At Fisherman’s Wharf in San Francisco, a man closes his shop as the Bay Area prepares for a lockdown effort to slow the spread of coronavirus.Josh Edelson / AFP / Getty

The worry and unease about COVID-19 feels so inescapable that Americans can easily miss the sheer beauty of what is unfolding across the country right now. Yes, we are approaching errands that were routine just a week ago—to the hardware store or the grocery store—with the same wariness that we might bring to an Arctic exploration. Yet if we take a step back from the panic-buying of toilet paper, the response to COVID-19 should stand as one of the most beautiful moments in our country’s long history—a moment of shared, galvanizing national spirit that has existed in perhaps only in a handful of epochal years before, like 1776, 1861, 1933, and 1941, and, in modern times, after 9/11.

We are witnessing people everywhere, acting mostly independently but all together, shutting our country down—a move that ensures millions will face a massive, incalculable economic hit—to give the weakest among us a better chance against the novel coronavirus. We are each sacrificing our daily routines—our gyms and coffee shops and offices—to keep health-care professionals from becoming overwhelmed..

“Flattening the curve,” a phrase few of us had heard of a month ago, has arrived as an urgent national mantra akin to Rosie the Riveter’s “We can do it.” This call to arms reminds us how those on the front lines—the vulnerable (and equally scared) doctors, nurses, EMTs, paramedics, and other health-care professionals—benefit when all of us do our own little bit, and, in turn, how helping those first responders gives the inevitable patients, whoever they may end up being, the best chance of survival.

It is a collective act of almost unprecedented community spirit, a fundamental statement of how we stand together as a species. The many act to protect the few—an almost tribal, communitarian instinct that is all too rare in modern life.

COVID-19 is hitting the United States at a moment when partisanship and politics seem to define too much of our individual identity and worldview—and even one’s assessment of how serious a threat the coronavirus poses. But with cases in all 50 states, the virus is erasing distinctions between red and blue.

In the absence of meaningful national leadership, Americans across the country are making their own decisions for our collective well-being. You’re seeing it in small stores deciding on their own to close; you’re seeing it in restaurants evolving without a government decree to offer curbside pickup or offer delivery for the first time; you’re seeing it in the offices that closed long before official guidance arrived; you’re seeing it in the sporting events, concerts, theater productions, and other live events that evaporated last week day by passing day. For many of these people—from bartenders and store owners to indie bands and gig workers—these decisions to stay home or close early are surely among the hardest they’ve ever made, a decision to voluntarily forsake income to minimize the harm and health risks for people they may never meet and never know they’ve helped.

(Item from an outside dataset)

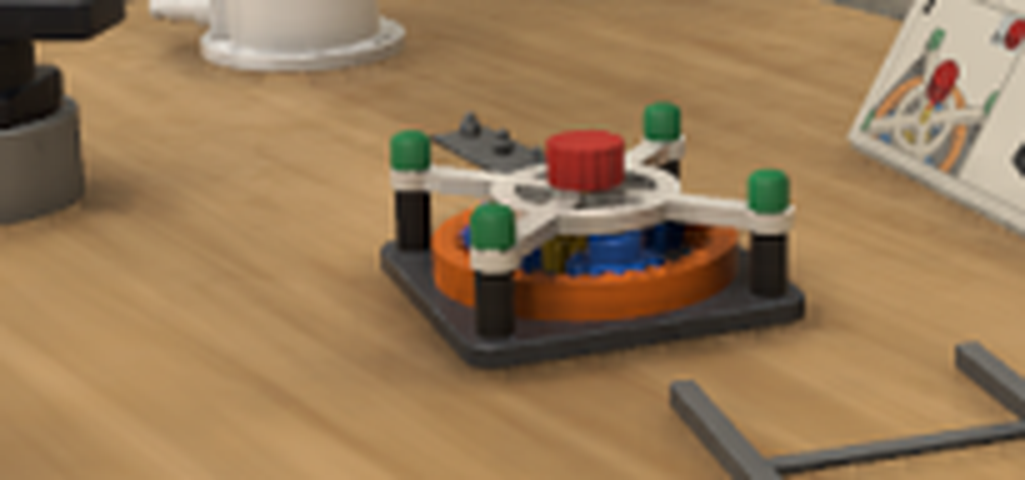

As the journalist Matthew Zeitlin wrote on Twitter, “One way to think about social distancing is that to contribute to a great national cause in World War II you had to, like, die face down in the muck on some tiny pacific island, now you can literally stay at home, watch the sopranos or that Netflix dating show and be a hero.”

For many people, forgoing familiar rituals—the calm of faith services or the reinforcement of an Alcoholics Anonymous meeting—comes at a significant emotional cost. Moreover, the anxiety of the moment is real, both for ourselves and for our families, friends, and loved ones. Precisely because a sense of dread is entirely warranted, celebrating taking these drastic steps we are taking as a society becomes all the more important.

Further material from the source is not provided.